Election Will Test the Power of Teachers’ Unions Against Conservative Advocates Fighting for Parental Rights

Few voters pay attention to school board elections — yet they decide the future of America’s classrooms.

AP/John Hanna
A Republican candidate for the Kansas State Board of Education, Fred Postlewait, shows off two of his yard signs. AP/John Hanna

The vast majority of Americans will ignore the school board elections that are on the ballot Tuesday. Yet these races have the power to determine how schools spend billion-dollar budgets, what children read in the classroom, and whether teachers unions will tighten their grip on America’s public education system. 

Thousands of school board seats from the nation’s more than 13,000 public school districts are up for grabs this year. These local school leaders, most of whom are unpaid volunteers whose names voters won’t recognize, are charged with determining how the next generation of Americans will be educated. Only 5 to 10 percent of voters, however, mark their ballots for school board candidates, who tend to appear at the bottom or on the back of their ballots, according to the National School Boards Association.

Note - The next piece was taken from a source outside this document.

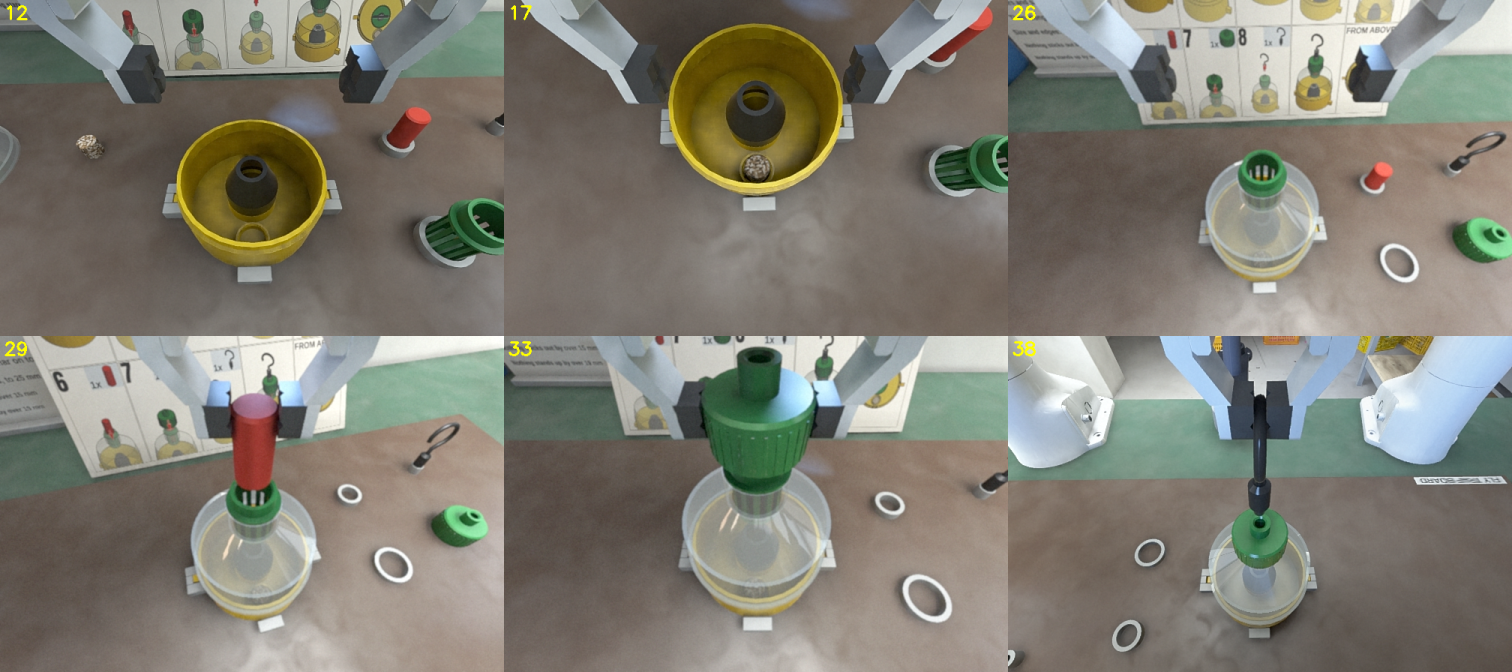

“The most important local elected offices in America” is how the co-founder of the conservative political organization, Moms for Liberty, Tiffany Justice, describes school boards to The New York Sun. While these seats are typically nonpartisan, they’ve entered the culture wars between parents, activists, educators, and administrators, with conservative politicians and groups like Ms. Justice’s that target how public schools address issues of race, gender, and sexuality.

Under the mission of defending “parental rights,” Moms for Liberty has endorsed 84 candidates across 13 states in upcoming local school board and elected superintendent races. “We’re going to keep fighting back and we’re going to win,” Ms. Justice says. “There’s no other option for parents. We have nothing in America if we don’t have the fundamental right to direct the upbringing of our children.”

Kansas State Board of Education member Melanie Haas, center, D-Overland Park, watches as the winner of a national competition for school bus drivers is congratulated during a break in the board's regular monthly meeting, Wednesday, Oct. 9, 2024, in Topeka, Kan.
A Kansas State Board of Education member, Melanie Haas, center, on October 9, 2024, at Topeka. AP/John Hanna

Operating on the other side of the political spectrum is the organization Run for Something, which seeks to “recruit and support young, diverse progressives to run for down-ballot races in order to build sustainable power for Democrats in all 50 states.” The group has endorsed more than 600 candidates this election cycle, and more than 70 percent won their primaries and made it to the ballot. Close to 65 of these candidates are running for education-related offices, including school boards, state boards, and library boards.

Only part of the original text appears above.